How the federal program works
Like the state’s current program, the new federal program relies on donations to fund the scholarships.
Under Trump’s major bill, individuals can receive a dollar-for-dollar tax credit for donations of up to $1,700 to state-approved scholarship granting organizations in participating states. Businesses would not be able to donate. The bill has no cap on the total amount of donations or end date.
Though the scholarships aren’t directly funded through public money, according to Congress' nonpartisan Joint Committee on Taxation, the new tax break is estimated to cost the federal government $3 billion to $4 billion per year.
The scholarships will be open to students from households earning no more than 300 percent of their area’s median gross income who are eligible to attend a public elementary or secondary school.
In Clark County, that would equal to no more than $284,700, but no more than $192,300 in Mineral County, the county with the lowest median income in the state, according to 2025 data from the U.S. Department of Housing and Urban Development.
“The goal here is to get everyone to have eligibility, regardless of their wealth,” said Robert Enlow, president and CEO of EdChoice, a national school choice advocacy organization.
Although the full details of how this program will work are not yet finalized, advocates expect that new scholarships can be stacked on top of the existing state school choice programs.
Gurr said that’s particularly beneficial in Nevada because there’s a ceiling on the maximum total scholarship amount a student can receive even if they apply to multiple SGOs. In 2025, that amount was about $10,000. The average private school tuition in Nevada is about $12,000 per year, according to Private School Review.
In 2023, the average scholarship amount among the three largest SGOs ranged from about $4,000 to a little more than $6,000, according to the latest program report.

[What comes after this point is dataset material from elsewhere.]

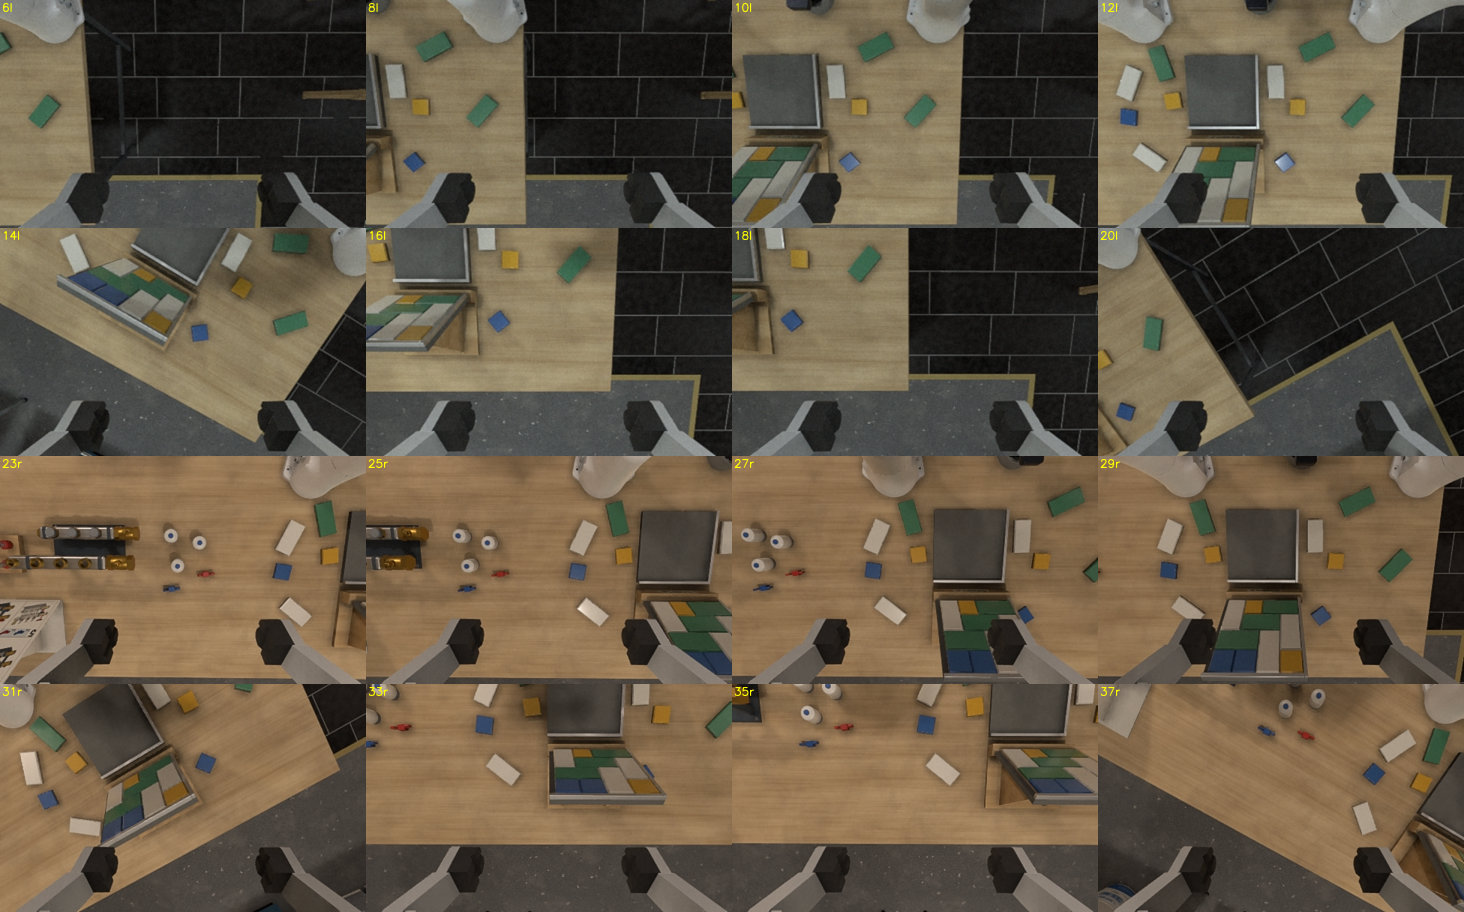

And unlike the Opportunity Scholarship, the scholarships raised with the federal tax credit won’t be limited to current and aspiring private school students. The scholarships will also be open for students at traditional public and charter schools and can be used for educational expenses such as tuition and fees, curriculum materials, tutoring, services for students with special needs, books, supplies, computers and transportation.
Educate Nevada Now has opposed school voucher programs and criticized the Trump administration for approving the tax credit program while freezing billions of dollars in grant funding for K-12 school meant for English language learner services, adult literacy, teacher professional development and more (the funding was later reinstated).
“State voucher programs have resulted in rampant fraud and abuse, poor academic outcomes for students, and chronically strained state budgets,” said Educate Nevada Now Executive Director Amanda Morgan in a July 21 statement. “These issues will only be heightened given the extreme lack of oversight and limits within the federal program.”
For Gurr, the federal tax credit can’t come soon enough.
“Families only have one chance at a quality education, so a lot of families are very desperate for this to start,” she said.